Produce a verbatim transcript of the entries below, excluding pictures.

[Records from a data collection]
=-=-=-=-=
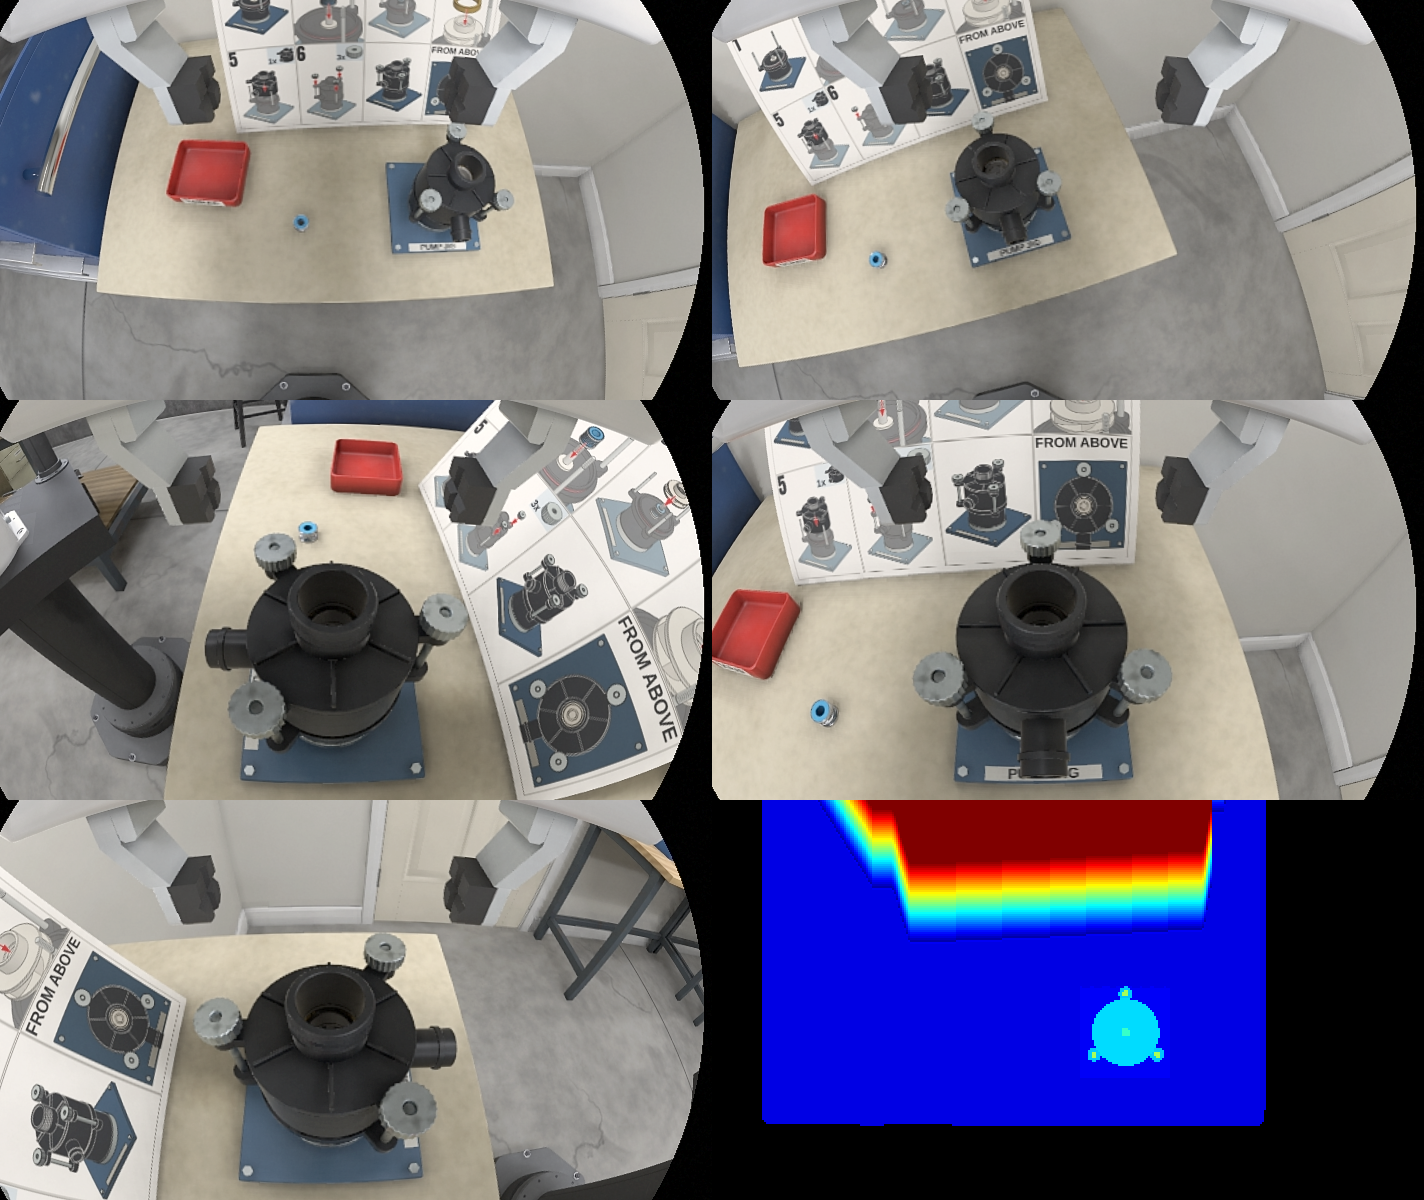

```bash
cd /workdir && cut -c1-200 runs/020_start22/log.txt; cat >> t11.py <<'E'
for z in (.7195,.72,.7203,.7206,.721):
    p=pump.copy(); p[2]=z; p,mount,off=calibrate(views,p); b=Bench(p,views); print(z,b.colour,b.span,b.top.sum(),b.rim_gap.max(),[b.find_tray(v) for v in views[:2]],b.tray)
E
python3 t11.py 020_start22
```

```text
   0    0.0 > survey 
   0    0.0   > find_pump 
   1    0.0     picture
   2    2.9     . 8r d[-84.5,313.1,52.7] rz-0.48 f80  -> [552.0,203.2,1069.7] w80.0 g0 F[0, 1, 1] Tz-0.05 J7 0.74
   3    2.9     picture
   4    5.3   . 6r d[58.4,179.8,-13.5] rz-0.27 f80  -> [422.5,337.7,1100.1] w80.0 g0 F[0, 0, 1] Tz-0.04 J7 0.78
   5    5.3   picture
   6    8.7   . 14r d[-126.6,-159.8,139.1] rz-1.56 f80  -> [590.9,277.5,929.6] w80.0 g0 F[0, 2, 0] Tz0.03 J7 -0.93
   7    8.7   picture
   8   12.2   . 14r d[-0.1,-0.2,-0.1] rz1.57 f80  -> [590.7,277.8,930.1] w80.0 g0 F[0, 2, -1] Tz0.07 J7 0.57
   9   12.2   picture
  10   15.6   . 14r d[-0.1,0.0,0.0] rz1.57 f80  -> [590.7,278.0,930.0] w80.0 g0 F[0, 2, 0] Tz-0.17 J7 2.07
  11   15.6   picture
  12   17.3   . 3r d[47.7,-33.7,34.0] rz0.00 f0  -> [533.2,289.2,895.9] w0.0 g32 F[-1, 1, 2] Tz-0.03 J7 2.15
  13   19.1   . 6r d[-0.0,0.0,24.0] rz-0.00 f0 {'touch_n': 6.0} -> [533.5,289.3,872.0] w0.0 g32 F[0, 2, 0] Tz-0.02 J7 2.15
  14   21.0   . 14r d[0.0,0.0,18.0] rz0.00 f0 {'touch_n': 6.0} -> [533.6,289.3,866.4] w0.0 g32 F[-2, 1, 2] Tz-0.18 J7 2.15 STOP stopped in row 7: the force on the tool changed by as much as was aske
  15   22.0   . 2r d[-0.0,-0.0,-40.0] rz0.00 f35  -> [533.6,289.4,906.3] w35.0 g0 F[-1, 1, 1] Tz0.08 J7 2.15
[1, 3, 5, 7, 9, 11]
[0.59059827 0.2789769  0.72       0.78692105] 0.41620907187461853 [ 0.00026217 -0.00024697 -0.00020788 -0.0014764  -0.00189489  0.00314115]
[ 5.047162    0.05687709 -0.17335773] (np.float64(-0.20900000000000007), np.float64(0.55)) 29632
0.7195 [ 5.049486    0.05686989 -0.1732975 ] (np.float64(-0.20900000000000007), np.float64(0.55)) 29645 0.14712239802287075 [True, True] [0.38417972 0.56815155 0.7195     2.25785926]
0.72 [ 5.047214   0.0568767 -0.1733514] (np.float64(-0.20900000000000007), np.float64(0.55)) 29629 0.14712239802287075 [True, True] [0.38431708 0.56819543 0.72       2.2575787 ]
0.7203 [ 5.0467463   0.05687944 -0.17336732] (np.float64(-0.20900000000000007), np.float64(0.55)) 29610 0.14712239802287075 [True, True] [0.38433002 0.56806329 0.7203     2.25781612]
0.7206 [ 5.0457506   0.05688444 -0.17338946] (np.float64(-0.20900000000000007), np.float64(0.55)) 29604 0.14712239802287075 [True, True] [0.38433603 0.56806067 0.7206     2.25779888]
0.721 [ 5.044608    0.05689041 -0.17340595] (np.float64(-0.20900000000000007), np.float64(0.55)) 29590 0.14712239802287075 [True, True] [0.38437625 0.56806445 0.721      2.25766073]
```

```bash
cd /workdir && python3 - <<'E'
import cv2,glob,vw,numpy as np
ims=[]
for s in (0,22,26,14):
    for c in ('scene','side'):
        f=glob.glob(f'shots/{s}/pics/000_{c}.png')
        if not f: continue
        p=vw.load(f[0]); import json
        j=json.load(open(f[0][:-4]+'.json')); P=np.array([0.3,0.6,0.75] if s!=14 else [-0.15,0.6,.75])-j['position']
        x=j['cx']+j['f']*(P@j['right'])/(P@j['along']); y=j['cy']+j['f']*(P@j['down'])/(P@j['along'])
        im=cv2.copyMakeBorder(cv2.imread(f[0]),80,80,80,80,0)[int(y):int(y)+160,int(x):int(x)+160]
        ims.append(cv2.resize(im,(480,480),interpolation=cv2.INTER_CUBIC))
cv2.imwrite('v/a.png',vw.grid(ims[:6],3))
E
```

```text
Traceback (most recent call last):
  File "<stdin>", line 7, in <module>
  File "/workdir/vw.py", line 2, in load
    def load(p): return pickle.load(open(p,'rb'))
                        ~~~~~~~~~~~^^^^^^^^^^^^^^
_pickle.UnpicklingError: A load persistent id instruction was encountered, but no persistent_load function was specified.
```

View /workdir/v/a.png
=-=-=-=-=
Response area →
```bash
cd /workdir && cut -c1-200 runs/020_start22/log.txt; cat >> t11.py <<'E'
for z in (.7195,.72,.7203,.7206,.721):
    p=pump.copy(); p[2]=z; p,mount,off=calibrate(views,p); b=Bench(p,views); print(z,b.colour,b.span,b.top.sum(),b.rim_gap.max(),[b.find_tray(v) for v in views[:2]],b.tray)
E
python3 t11.py 020_start22
```

```text
   0    0.0 > survey 
   0    0.0   > find_pump 
   1    0.0     picture
   2    2.9     . 8r d[-84.5,313.1,52.7] rz-0.48 f80  -> [552.0,203.2,1069.7] w80.0 g0 F[0, 1, 1] Tz-0.05 J7 0.74
   3    2.9     picture
   4    5.3   . 6r d[58.4,179.8,-13.5] rz-0.27 f80  -> [422.5,337.7,1100.1] w80.0 g0 F[0, 0, 1] Tz-0.04 J7 0.78
   5    5.3   picture
   6    8.7   . 14r d[-126.6,-159.8,139.1] rz-1.56 f80  -> [590.9,277.5,929.6] w80.0 g0 F[0, 2, 0] Tz0.03 J7 -0.93
   7    8.7   picture
   8   12.2   . 14r d[-0.1,-0.2,-0.1] rz1.57 f80  -> [590.7,277.8,930.1] w80.0 g0 F[0, 2, -1] Tz0.07 J7 0.57
   9   12.2   picture
  10   15.6   . 14r d[-0.1,0.0,0.0] rz1.57 f80  -> [590.7,278.0,930.0] w80.0 g0 F[0, 2, 0] Tz-0.17 J7 2.07
  11   15.6   picture
  12   17.3   . 3r d[47.7,-33.7,34.0] rz0.00 f0  -> [533.2,289.2,895.9] w0.0 g32 F[-1, 1, 2] Tz-0.03 J7 2.15
  13   19.1   . 6r d[-0.0,0.0,24.0] rz-0.00 f0 {'touch_n': 6.0} -> [533.5,289.3,872.0] w0.0 g32 F[0, 2, 0] Tz-0.02 J7 2.15
  14   21.0   . 14r d[0.0,0.0,18.0] rz0.00 f0 {'touch_n': 6.0} -> [533.6,289.3,866.4] w0.0 g32 F[-2, 1, 2] Tz-0.18 J7 2.15 STOP stopped in row 7: the force on the tool changed by as much as was aske
  15   22.0   . 2r d[-0.0,-0.0,-40.0] rz0.00 f35  -> [533.6,289.4,906.3] w35.0 g0 F[-1, 1, 1] Tz0.08 J7 2.15
[1, 3, 5, 7, 9, 11]
[0.59059827 0.2789769  0.72       0.78692105] 0.41620907187461853 [ 0.00026217 -0.00024697 -0.00020788 -0.0014764  -0.00189489  0.00314115]
[ 5.047162    0.05687709 -0.17335773] (np.float64(-0.20900000000000007), np.float64(0.55)) 29632
0.7195 [ 5.049486    0.05686989 -0.1732975 ] (np.float64(-0.20900000000000007), np.float64(0.55)) 29645 0.14712239802287075 [True, True] [0.38417972 0.56815155 0.7195     2.25785926]
0.72 [ 5.047214   0.0568767 -0.1733514] (np.float64(-0.20900000000000007), np.float64(0.55)) 29629 0.14712239802287075 [True, True] [0.38431708 0.56819543 0.72       2.2575787 ]
0.7203 [ 5.0467463   0.05687944 -0.17336732] (np.float64(-0.20900000000000007), np.float64(0.55)) 29610 0.14712239802287075 [True, True] [0.38433002 0.56806329 0.7203     2.25781612]
0.7206 [ 5.0457506   0.05688444 -0.17338946] (np.float64(-0.20900000000000007), np.float64(0.55)) 29604 0.14712239802287075 [True, True] [0.38433603 0.56806067 0.7206     2.25779888]
0.721 [ 5.044608    0.05689041 -0.17340595] (np.float64(-0.20900000000000007), np.float64(0.55)) 29590 0.14712239802287075 [True, True] [0.38437625 0.56806445 0.721      2.25766073]
```

```bash
cd /workdir && python3 - <<'E'
import cv2,glob,vw,numpy as np
ims=[]
for s in (0,22,26,14):
    for c in ('scene','side'):
        f=glob.glob(f'shots/{s}/pics/000_{c}.png')
        if not f: continue
        p=vw.load(f[0]); import json
        j=json.load(open(f[0][:-4]+'.json')); P=np.array([0.3,0.6,0.75] if s!=14 else [-0.15,0.6,.75])-j['position']
        x=j['cx']+j['f']*(P@j['right'])/(P@j['along']); y=j['cy']+j['f']*(P@j['down'])/(P@j['along'])
        im=cv2.copyMakeBorder(cv2.imread(f[0]),80,80,80,80,0)[int(y):int(y)+160,int(x):int(x)+160]
        ims.append(cv2.resize(im,(480,480),interpolation=cv2.INTER_CUBIC))
cv2.imwrite('v/a.png',vw.grid(ims[:6],3))
E
```

```text
Traceback (most recent call last):
  File "<stdin>", line 7, in <module>
  File "/workdir/vw.py", line 2, in load
    def load(p): return pickle.load(open(p,'rb'))
                        ~~~~~~~~~~~^^^^^^^^^^^^^^
_pickle.UnpicklingError: A load persistent id instruction was encountered, but no persistent_load function was specified.
```

View /workdir/v/a.png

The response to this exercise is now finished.